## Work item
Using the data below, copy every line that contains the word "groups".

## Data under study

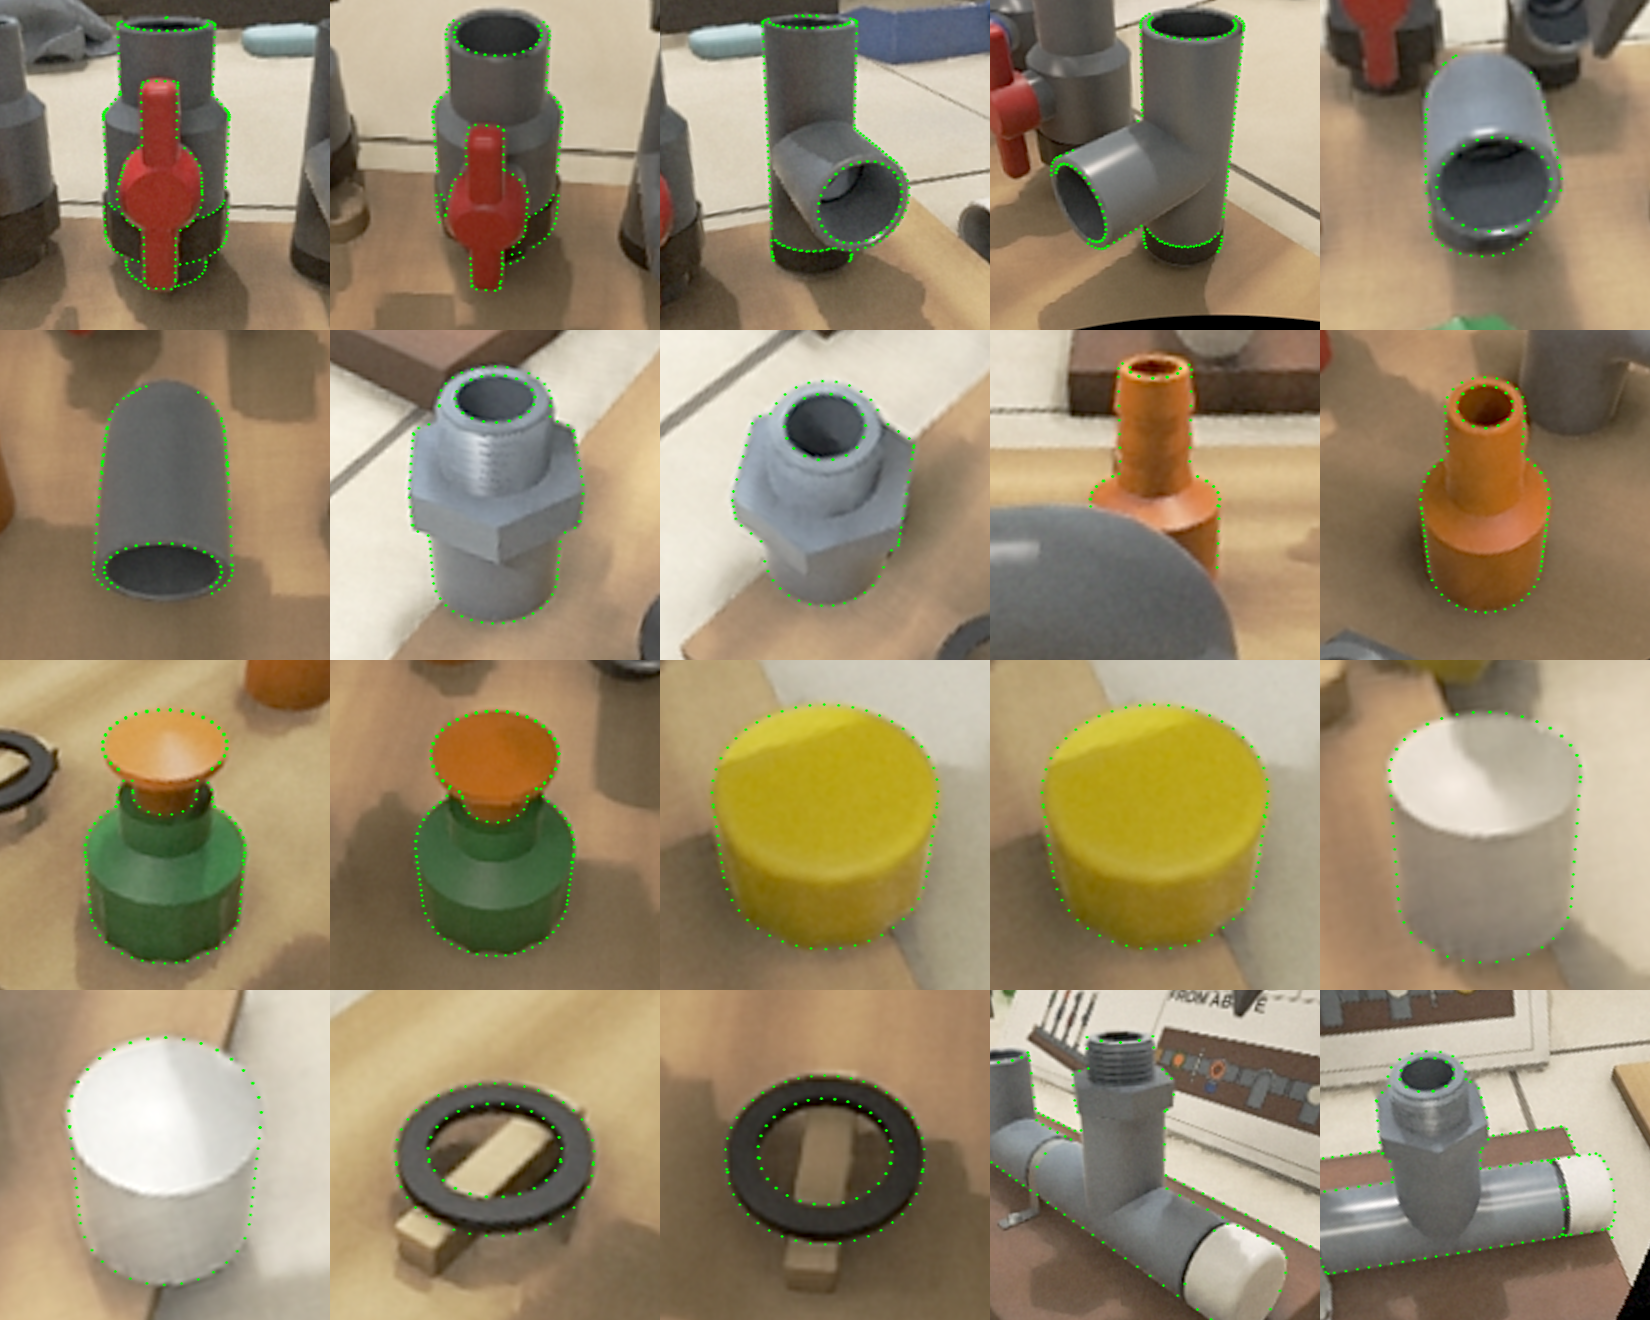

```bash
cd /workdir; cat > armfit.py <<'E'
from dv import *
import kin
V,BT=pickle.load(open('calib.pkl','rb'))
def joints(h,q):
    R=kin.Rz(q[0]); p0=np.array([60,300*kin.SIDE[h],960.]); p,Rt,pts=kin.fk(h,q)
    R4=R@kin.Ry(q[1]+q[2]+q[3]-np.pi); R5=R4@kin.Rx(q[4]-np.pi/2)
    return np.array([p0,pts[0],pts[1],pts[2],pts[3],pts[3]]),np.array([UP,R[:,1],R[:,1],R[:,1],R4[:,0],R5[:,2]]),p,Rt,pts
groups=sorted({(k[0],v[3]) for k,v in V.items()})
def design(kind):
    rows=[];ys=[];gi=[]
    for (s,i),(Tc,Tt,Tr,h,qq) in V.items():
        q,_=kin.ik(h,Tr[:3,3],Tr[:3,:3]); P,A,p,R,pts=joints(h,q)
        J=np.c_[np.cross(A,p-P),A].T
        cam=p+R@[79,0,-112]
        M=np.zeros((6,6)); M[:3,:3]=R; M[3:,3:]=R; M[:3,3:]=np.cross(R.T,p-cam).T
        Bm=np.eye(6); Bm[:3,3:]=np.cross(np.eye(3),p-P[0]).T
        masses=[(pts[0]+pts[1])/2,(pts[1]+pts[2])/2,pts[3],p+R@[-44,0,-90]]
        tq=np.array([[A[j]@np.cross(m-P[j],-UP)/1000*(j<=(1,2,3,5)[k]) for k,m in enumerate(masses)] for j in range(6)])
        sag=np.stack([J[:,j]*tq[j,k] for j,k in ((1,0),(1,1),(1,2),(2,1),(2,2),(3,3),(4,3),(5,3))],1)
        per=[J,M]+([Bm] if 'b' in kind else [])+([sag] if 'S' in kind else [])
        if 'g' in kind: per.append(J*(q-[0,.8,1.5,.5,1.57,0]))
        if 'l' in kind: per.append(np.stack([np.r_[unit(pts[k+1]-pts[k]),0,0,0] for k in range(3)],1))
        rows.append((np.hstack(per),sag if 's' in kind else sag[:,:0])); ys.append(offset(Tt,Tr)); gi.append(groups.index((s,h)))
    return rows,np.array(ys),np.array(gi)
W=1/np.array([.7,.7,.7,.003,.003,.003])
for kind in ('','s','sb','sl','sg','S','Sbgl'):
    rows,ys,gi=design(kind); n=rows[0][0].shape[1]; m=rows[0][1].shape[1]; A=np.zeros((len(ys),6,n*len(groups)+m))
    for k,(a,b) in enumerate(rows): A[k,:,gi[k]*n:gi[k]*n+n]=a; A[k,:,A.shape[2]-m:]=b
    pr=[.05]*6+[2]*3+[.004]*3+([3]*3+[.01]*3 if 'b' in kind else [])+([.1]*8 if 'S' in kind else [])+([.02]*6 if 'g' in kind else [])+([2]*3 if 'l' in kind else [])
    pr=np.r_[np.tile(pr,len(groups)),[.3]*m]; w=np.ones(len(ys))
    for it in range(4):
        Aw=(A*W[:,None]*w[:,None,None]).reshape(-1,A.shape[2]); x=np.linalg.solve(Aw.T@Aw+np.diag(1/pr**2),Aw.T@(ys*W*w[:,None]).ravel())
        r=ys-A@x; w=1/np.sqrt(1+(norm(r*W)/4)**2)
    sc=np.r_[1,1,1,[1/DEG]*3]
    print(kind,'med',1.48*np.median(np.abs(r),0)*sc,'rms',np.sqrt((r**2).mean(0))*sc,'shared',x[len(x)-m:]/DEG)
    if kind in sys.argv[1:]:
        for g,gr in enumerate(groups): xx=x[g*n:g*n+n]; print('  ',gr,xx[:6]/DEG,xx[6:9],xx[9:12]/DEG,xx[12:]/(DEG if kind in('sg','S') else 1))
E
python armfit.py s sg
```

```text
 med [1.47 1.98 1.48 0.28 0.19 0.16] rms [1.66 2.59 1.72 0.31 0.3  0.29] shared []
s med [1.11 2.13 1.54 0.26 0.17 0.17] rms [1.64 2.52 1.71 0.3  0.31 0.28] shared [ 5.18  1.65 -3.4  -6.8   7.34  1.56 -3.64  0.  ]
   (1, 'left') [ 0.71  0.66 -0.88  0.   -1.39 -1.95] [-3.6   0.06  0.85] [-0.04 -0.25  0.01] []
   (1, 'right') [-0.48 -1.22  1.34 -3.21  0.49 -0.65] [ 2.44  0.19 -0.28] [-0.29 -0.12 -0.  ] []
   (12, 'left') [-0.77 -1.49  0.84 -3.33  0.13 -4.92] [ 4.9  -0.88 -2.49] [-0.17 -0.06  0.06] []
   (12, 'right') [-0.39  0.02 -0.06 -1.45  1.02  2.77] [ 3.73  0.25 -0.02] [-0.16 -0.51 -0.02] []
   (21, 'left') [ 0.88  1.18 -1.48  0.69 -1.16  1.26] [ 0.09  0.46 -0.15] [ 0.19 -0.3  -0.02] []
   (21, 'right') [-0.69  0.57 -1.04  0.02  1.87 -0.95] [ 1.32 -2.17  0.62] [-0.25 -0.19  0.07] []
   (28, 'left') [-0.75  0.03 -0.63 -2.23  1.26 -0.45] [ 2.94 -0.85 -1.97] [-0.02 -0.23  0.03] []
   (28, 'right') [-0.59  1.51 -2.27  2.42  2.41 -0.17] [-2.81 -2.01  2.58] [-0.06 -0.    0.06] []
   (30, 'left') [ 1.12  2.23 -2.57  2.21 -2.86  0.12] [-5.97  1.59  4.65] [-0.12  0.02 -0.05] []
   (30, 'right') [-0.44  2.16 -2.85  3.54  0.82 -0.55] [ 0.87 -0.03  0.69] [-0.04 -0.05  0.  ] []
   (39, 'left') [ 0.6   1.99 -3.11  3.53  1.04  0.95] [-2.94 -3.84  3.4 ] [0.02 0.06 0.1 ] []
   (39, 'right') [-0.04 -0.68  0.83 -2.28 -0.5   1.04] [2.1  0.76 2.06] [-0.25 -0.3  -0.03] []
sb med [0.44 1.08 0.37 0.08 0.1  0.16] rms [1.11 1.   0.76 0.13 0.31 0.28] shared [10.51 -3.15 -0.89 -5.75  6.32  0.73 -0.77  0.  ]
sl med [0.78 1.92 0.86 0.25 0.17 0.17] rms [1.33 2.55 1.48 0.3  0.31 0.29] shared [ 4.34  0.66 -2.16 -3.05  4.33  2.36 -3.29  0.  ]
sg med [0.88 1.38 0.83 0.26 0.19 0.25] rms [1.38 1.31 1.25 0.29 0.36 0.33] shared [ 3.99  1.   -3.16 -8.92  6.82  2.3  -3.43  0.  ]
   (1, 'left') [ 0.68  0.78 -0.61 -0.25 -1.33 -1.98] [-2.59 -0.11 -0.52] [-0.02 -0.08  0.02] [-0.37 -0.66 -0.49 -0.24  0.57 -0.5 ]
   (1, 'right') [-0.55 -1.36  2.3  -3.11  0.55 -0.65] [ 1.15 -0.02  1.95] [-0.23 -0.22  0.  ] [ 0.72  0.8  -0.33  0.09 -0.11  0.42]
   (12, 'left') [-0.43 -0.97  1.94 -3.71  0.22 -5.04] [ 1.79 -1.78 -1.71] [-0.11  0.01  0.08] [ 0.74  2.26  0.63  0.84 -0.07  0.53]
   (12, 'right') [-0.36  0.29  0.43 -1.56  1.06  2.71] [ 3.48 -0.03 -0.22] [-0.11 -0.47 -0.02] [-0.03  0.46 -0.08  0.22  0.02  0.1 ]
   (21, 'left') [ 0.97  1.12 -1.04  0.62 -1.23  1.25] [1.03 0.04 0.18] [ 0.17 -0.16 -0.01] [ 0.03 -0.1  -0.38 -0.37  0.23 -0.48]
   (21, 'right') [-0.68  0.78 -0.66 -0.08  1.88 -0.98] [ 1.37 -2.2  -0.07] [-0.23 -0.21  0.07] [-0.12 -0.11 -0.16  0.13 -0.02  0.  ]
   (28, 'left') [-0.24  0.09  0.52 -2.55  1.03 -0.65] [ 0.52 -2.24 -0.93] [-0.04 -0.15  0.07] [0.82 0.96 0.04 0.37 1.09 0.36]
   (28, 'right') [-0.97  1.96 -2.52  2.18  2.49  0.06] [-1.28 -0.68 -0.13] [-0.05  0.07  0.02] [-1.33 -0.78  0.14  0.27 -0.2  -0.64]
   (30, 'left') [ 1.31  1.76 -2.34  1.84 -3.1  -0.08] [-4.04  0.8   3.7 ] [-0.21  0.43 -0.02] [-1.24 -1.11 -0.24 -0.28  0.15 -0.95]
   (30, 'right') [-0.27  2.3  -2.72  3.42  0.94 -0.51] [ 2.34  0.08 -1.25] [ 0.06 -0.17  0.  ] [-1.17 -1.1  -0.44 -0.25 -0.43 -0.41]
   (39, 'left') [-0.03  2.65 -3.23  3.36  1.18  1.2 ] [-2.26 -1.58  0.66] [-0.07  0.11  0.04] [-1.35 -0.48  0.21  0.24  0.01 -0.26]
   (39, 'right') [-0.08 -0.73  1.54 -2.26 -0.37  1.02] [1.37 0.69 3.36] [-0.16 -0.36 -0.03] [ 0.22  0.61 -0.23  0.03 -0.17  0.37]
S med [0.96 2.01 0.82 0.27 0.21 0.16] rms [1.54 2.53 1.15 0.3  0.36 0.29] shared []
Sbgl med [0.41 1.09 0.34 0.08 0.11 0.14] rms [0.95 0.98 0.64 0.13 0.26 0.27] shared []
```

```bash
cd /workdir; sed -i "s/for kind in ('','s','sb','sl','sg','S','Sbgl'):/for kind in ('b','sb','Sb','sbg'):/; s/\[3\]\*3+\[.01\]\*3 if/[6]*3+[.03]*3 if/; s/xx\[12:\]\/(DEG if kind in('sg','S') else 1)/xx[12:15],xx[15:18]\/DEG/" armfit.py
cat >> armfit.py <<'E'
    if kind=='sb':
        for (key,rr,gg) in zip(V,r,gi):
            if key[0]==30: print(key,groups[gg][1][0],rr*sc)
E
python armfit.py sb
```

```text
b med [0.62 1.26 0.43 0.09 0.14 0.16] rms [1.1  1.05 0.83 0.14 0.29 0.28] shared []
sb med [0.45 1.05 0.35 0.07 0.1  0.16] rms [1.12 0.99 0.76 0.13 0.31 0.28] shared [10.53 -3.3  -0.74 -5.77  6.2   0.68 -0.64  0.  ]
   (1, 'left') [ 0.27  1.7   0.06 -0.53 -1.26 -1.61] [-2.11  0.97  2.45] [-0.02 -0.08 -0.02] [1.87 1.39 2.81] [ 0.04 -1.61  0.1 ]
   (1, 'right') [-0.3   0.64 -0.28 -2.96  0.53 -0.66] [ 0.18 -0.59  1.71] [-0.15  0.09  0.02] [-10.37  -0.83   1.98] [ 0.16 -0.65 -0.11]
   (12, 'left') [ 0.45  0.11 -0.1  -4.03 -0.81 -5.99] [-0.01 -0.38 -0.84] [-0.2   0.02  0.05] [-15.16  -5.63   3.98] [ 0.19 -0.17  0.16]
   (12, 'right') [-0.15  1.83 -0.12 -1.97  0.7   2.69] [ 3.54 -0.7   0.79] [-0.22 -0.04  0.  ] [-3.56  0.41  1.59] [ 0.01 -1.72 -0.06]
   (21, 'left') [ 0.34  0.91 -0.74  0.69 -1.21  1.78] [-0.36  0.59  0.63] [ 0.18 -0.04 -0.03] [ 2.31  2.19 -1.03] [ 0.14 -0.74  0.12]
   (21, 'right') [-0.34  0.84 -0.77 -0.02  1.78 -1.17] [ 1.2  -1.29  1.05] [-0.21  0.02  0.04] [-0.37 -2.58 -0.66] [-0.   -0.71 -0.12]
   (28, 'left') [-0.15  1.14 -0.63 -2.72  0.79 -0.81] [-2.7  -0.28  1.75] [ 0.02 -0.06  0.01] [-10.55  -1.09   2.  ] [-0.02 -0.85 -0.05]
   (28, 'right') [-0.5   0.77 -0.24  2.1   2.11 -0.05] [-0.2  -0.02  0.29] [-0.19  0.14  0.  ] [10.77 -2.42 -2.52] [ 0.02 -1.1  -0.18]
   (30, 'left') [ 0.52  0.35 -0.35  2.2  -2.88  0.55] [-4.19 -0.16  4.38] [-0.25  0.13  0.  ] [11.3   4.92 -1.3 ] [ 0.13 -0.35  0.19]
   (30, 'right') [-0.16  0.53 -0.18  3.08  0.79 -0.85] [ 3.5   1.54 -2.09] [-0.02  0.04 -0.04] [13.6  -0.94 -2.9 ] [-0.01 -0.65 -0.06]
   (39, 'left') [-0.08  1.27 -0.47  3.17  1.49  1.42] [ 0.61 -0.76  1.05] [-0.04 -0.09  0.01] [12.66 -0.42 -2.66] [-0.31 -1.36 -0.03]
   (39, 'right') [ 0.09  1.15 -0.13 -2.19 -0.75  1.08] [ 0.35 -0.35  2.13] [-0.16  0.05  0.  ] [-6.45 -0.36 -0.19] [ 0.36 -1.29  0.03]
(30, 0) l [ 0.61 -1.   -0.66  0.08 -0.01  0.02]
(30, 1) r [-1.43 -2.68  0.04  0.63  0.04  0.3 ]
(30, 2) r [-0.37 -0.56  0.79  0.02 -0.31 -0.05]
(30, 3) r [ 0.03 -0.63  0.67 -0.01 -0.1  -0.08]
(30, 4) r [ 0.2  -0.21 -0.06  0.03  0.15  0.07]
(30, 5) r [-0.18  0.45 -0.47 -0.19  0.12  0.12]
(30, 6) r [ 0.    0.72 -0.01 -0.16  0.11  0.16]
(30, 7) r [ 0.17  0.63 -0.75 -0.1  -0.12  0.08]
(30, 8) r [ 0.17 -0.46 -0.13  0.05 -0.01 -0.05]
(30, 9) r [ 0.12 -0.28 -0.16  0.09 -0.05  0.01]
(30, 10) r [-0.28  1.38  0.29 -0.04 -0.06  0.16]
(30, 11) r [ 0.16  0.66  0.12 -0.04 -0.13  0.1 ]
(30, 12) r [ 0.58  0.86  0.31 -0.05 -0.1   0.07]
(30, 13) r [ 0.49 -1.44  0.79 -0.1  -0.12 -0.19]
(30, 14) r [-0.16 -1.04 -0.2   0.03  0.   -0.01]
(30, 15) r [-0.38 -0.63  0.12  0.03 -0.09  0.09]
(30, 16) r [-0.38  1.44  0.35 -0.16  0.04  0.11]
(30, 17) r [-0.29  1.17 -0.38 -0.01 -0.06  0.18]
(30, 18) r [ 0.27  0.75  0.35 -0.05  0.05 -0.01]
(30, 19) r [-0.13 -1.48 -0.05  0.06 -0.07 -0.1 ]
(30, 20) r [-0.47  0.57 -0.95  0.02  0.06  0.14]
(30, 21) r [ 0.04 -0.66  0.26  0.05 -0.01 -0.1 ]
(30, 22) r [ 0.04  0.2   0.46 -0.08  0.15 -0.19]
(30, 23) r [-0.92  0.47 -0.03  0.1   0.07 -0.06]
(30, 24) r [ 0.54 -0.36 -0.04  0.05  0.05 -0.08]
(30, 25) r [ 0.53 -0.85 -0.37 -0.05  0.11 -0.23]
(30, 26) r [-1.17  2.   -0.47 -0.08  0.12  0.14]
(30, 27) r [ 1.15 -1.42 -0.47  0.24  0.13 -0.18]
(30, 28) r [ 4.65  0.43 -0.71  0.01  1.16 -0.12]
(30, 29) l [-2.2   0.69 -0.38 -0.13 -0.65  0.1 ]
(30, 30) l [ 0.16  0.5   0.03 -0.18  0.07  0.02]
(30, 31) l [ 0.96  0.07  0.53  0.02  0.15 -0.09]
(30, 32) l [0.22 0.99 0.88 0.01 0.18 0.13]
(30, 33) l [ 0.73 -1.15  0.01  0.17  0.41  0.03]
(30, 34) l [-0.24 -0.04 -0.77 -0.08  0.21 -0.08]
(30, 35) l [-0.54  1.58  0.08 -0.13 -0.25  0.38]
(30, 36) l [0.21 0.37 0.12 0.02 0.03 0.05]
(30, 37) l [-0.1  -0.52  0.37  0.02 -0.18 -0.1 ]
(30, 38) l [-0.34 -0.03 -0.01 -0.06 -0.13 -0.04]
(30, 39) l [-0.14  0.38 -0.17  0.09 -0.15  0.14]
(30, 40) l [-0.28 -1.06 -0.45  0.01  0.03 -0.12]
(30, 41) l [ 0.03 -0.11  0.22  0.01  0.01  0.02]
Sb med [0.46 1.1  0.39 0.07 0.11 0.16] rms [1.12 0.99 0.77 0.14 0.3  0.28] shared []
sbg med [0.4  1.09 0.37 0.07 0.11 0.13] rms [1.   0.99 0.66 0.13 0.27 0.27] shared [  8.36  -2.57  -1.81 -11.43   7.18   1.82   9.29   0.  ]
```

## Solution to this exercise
groups=sorted({(k[0],v[3]) for k,v in V.items()})
        rows.append((np.hstack(per),sag if 's' in kind else sag[:,:0])); ys.append(offset(Tt,Tr)); gi.append(groups.index((s,h)))
    rows,ys,gi=design(kind); n=rows[0][0].shape[1]; m=rows[0][1].shape[1]; A=np.zeros((len(ys),6,n*len(groups)+m))
    pr=np.r_[np.tile(pr,len(groups)),[.3]*m]; w=np.ones(len(ys))
        for g,gr in enumerate(groups): xx=x[g*n:g*n+n]; print('  ',gr,xx[:6]/DEG,xx[6:9],xx[9:12]/DEG,xx[12:]/(DEG if kind in('sg','S') else 1))
            if key[0]==30: print(key,groups[gg][1][0],rr*sc)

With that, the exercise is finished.